What’s next for our sun’s solar activity?

We’re now in Solar Cycle 25, which began in December 2019 and will continue until about 2030. Solar scientists are starting to get excited, as the maximum of this particular cycle is set to occur within the next two years. “As we approach the solar maximum of the Sun’s solar cycle, more attention than ever turns to the activity of our local star,” adds French. “Years ago, predictions were made of how this Solar Cycle 25 would play out, and we’re finally close to revealing the truth.”

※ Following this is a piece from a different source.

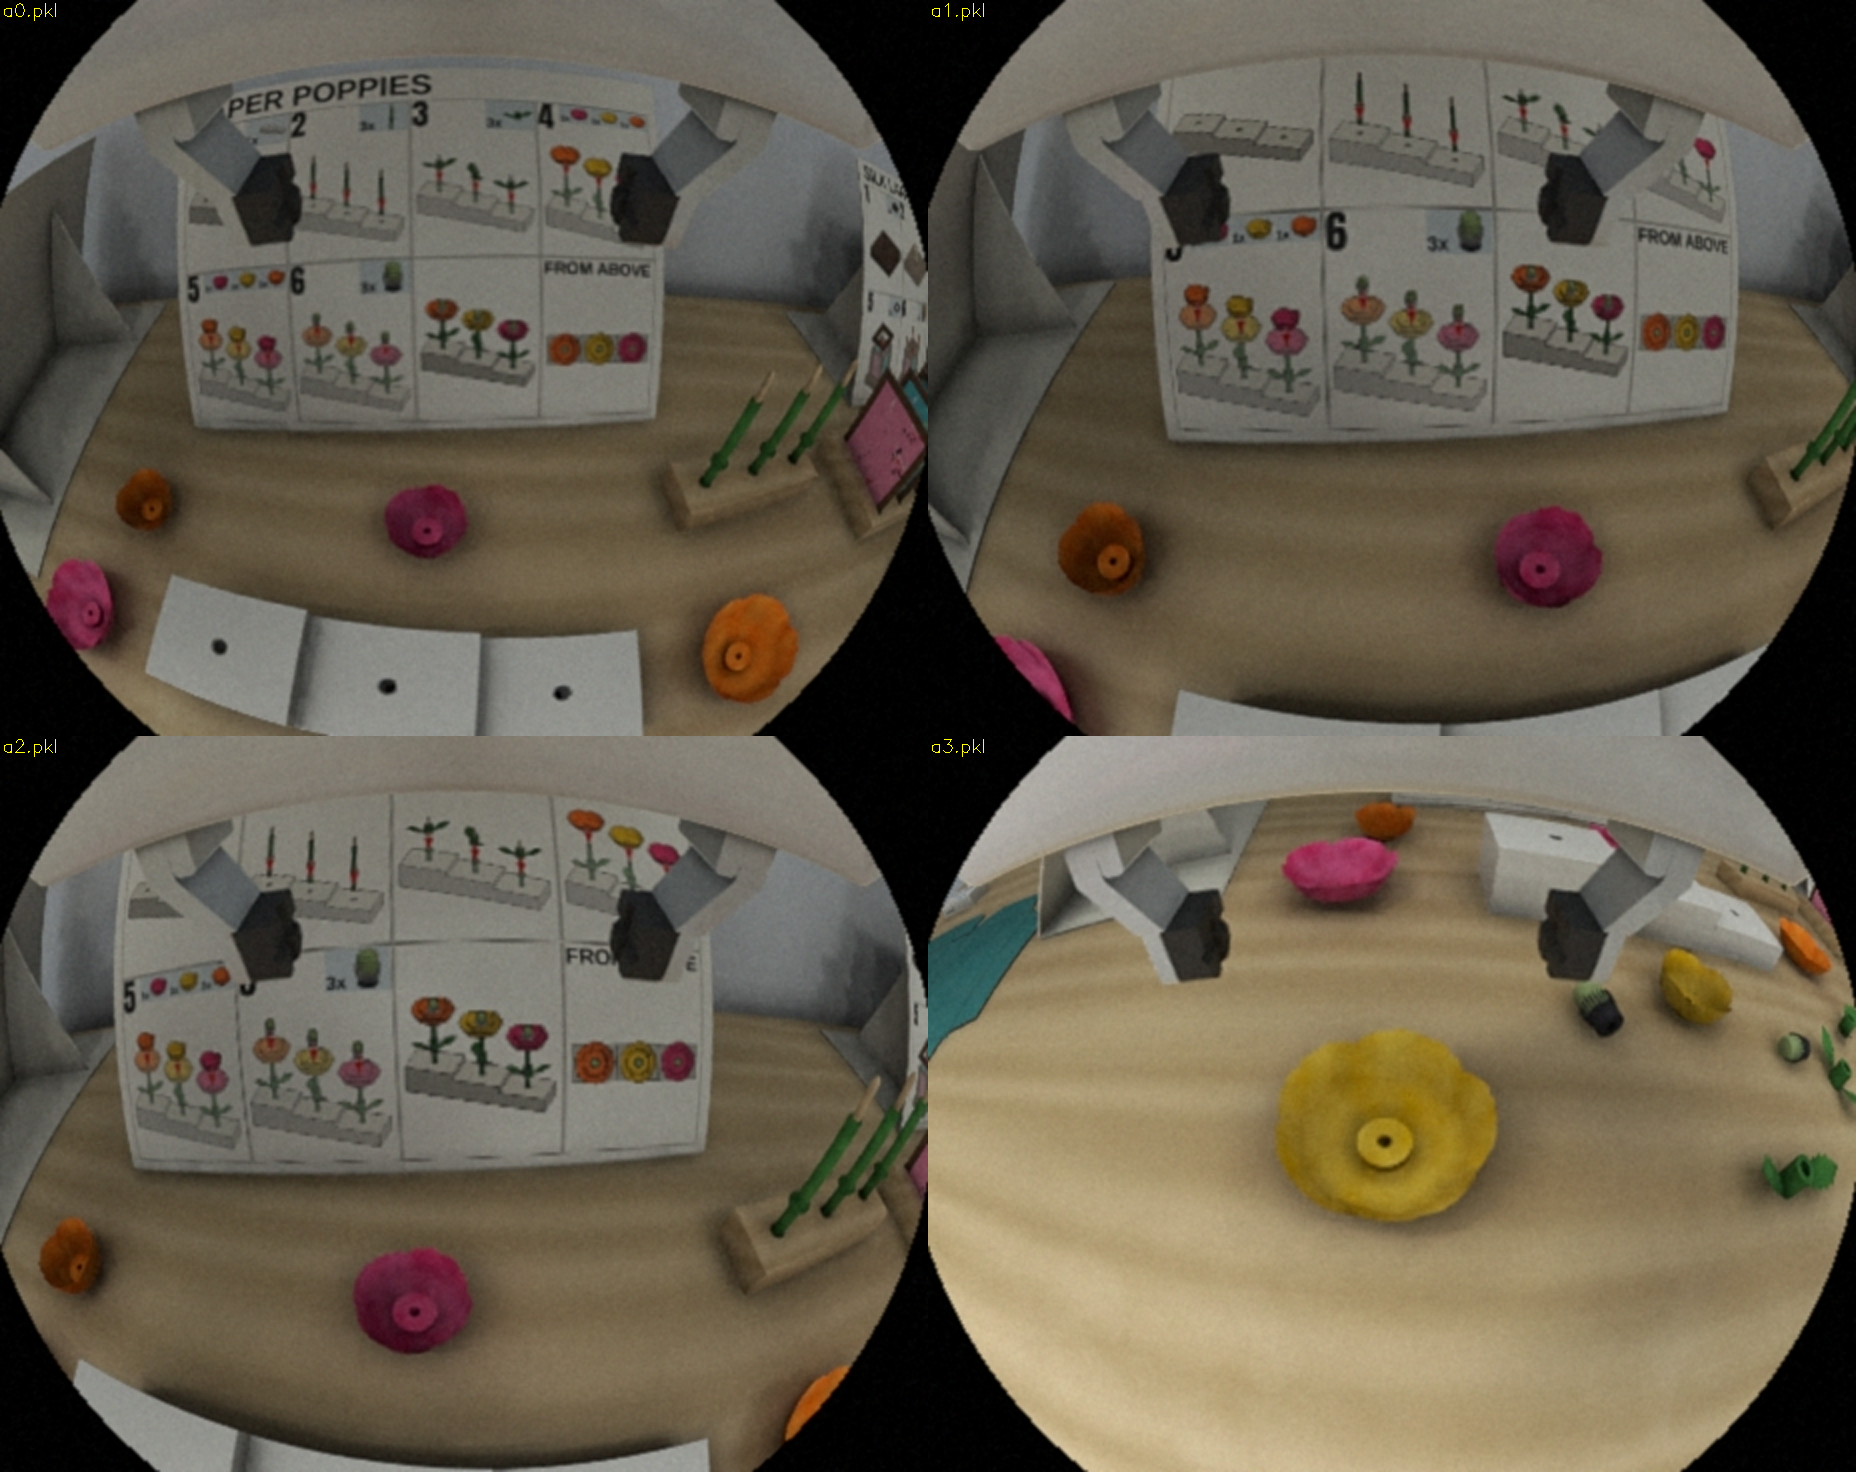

Scientists at the National Oceanic and Atmospheric Administration claim Cycle 25 will be fairly mild, but will also finally break the trend of weakening solar activity, avoiding a situation that would truly mimic the Maunder minimum. They’ve also predicted that Cycle 25’s maximum might bring some excitement, including “impactful space weather events” in 2024 and possibly extra-radiant aurora. That’s not all for the sun’s time in the spotlight, either — solar activity will be on full display in April 2024, when a total solar eclipse will allow viewers in North America a gorgeous glimpse at the sun’s corona. It’s the last such event expected for this continent until 2045, so don’t miss out!